China Mobile Ltd., Samsung Electronics Co. and Hutchison Whampoa Ltd. are among Asia’s most “cash rich” companies, helping put the region ahead of the U.S. when it comes to expansion opportunities, Moody’s Investors Service said.
Rated Asian non-financial companies in emerging markets outside of Australia and Japan have cash reserves of about $230 billion, compared with almost $1 trillion in the U.S., according to a report today from Moody’s. Some 120 companies were surveyed in Asia versus about 1,200 in the U.S.
In Asia “the average amount per corporate is almost double that of the U.S. companies,” said Moody’s Senior Credit Officer Elizabeth Allen. Excluding China Mobile, whose cash-to-debt ratio is over 400 percent, “the average balance per corporate of $1.5 billion is higher than the average per corporate in the U.S.”
Asia is leading the world’s economic recovery and will keep attracting capital because interest rates in the U.S. and other advanced nations will stay low, the International Monetary Fund said last month. Such cash buildup means Asian companies are better placed to support future growth, Moody’s said.
“From the end of 2008 to mid 2010, cash holdings rose substantially, by almost 60 percent, mainly on improved operating performance and additional debt raising,” Allen said. “These cash holdings will support further expansion and could serve as an acquisitions war chest.”

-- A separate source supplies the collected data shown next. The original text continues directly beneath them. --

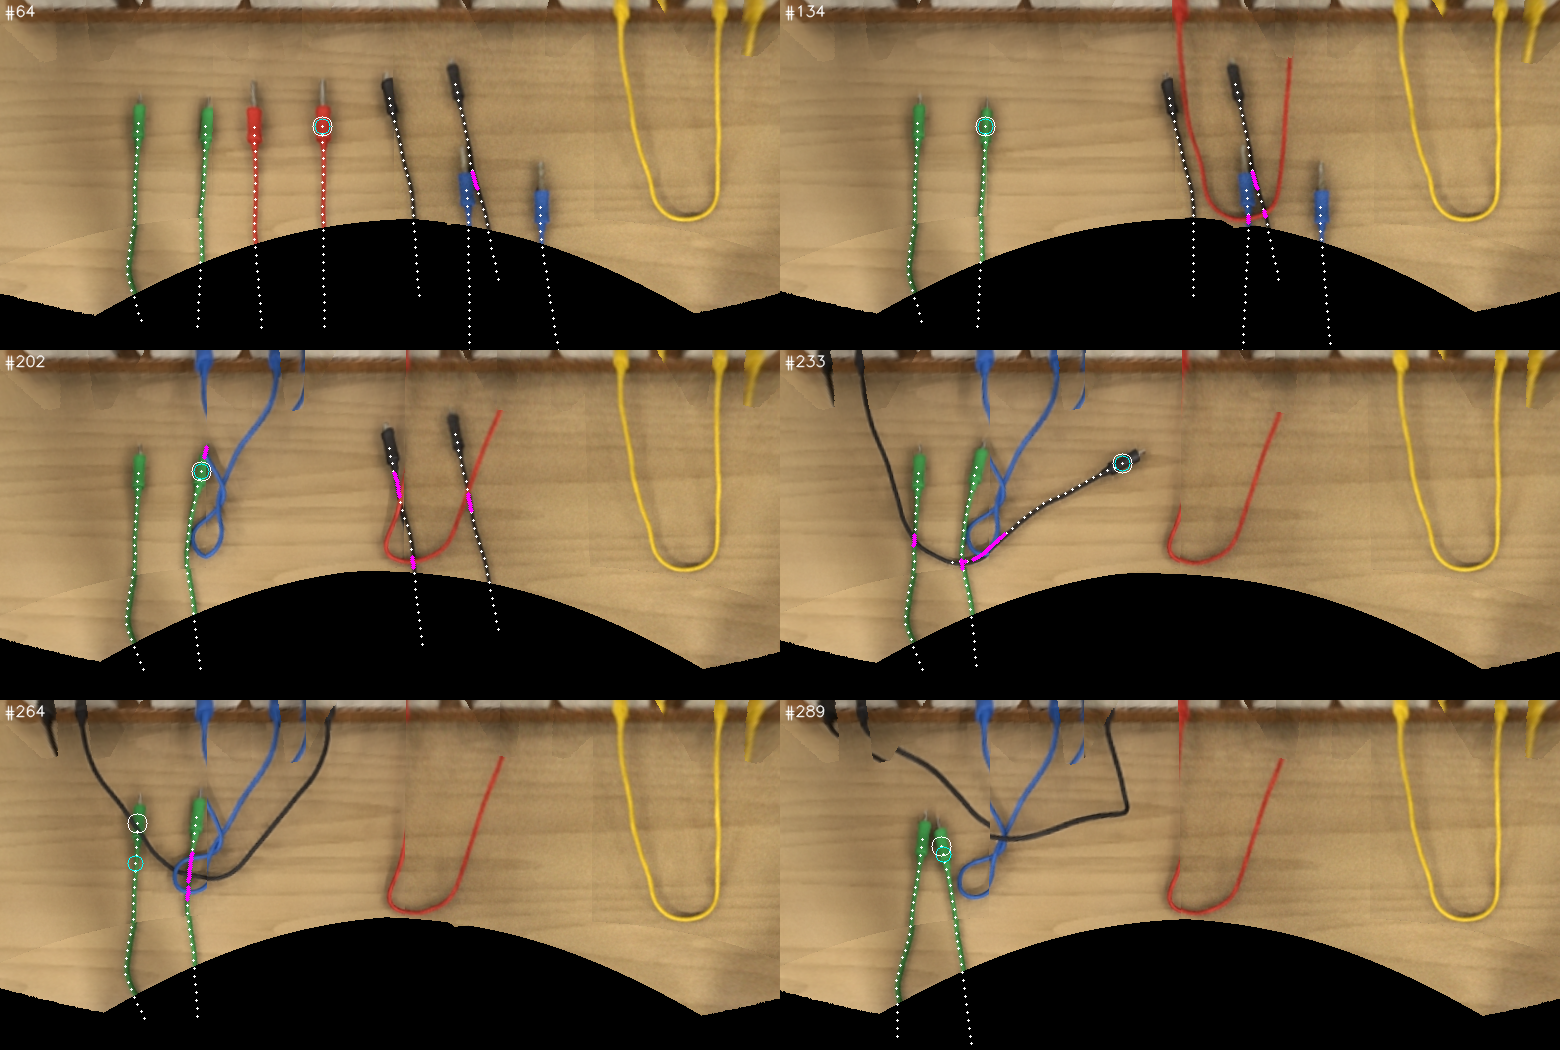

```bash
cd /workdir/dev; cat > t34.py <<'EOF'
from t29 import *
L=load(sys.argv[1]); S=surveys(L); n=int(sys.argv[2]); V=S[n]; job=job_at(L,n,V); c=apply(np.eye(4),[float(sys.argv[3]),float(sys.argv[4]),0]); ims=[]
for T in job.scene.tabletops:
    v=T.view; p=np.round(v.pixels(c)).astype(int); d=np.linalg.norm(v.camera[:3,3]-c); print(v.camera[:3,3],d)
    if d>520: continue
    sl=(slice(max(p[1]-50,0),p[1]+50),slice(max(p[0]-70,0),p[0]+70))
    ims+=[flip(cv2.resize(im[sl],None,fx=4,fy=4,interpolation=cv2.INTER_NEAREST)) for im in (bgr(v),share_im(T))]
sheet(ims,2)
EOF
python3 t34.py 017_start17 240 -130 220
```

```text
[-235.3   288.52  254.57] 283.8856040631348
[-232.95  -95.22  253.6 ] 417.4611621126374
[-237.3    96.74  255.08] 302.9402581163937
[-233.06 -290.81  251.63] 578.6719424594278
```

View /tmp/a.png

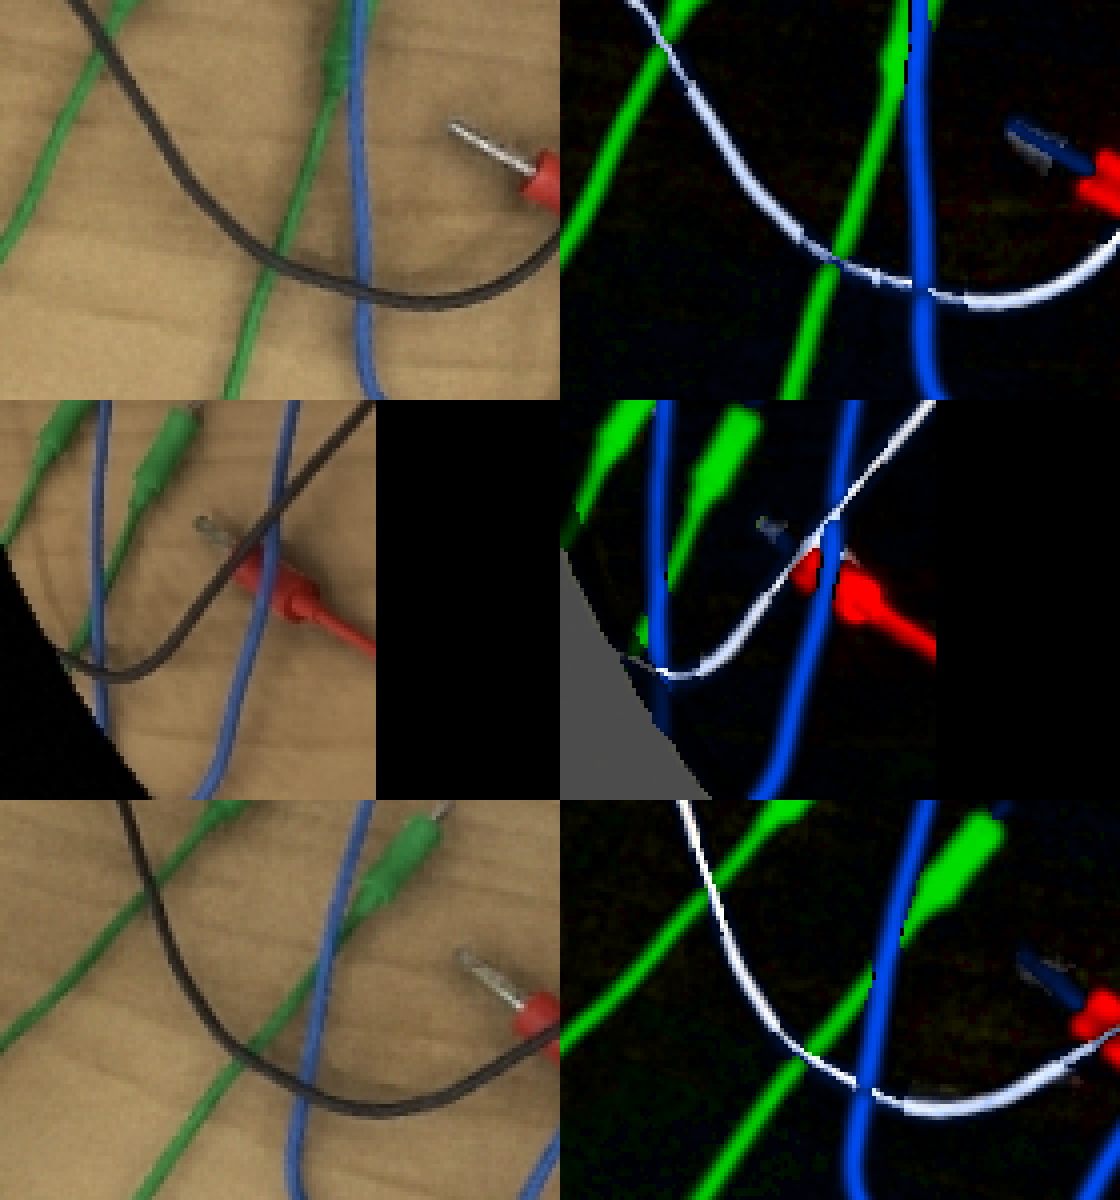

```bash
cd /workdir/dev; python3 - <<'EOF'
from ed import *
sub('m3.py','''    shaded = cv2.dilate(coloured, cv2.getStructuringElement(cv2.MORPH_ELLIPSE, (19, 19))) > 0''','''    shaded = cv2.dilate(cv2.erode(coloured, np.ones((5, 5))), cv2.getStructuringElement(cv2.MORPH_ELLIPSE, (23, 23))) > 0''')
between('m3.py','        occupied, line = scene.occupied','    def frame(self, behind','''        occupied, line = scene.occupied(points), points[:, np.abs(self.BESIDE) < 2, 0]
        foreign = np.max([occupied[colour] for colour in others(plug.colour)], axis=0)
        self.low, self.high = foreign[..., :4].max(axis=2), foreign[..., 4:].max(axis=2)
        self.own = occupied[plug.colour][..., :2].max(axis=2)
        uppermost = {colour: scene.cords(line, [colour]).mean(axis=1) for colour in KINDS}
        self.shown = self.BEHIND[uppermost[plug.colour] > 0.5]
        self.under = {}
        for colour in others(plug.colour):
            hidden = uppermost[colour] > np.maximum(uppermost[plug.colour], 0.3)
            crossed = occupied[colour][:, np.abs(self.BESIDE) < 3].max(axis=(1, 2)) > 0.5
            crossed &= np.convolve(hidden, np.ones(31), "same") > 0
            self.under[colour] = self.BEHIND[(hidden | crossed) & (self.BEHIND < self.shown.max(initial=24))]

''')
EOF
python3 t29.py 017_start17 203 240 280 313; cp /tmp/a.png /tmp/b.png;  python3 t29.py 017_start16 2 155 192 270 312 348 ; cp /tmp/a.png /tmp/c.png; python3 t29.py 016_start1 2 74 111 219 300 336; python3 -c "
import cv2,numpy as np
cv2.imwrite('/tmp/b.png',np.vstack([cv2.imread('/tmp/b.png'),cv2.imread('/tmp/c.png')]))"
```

China Mobile, rated Aa3, the fourth-highest investment grade, has maintained a net cash positive position for at least five years while Hutchison Whampoa’s cash holdings averaged about $15 billion over the same period, the report said.
Companies such as Korean steelmaker Posco and Hyundai Motor Co. are using reserves to make acquisitions. “Many other companies are in growth phases and will use the cash for their capital expenditures,” Allen wrote.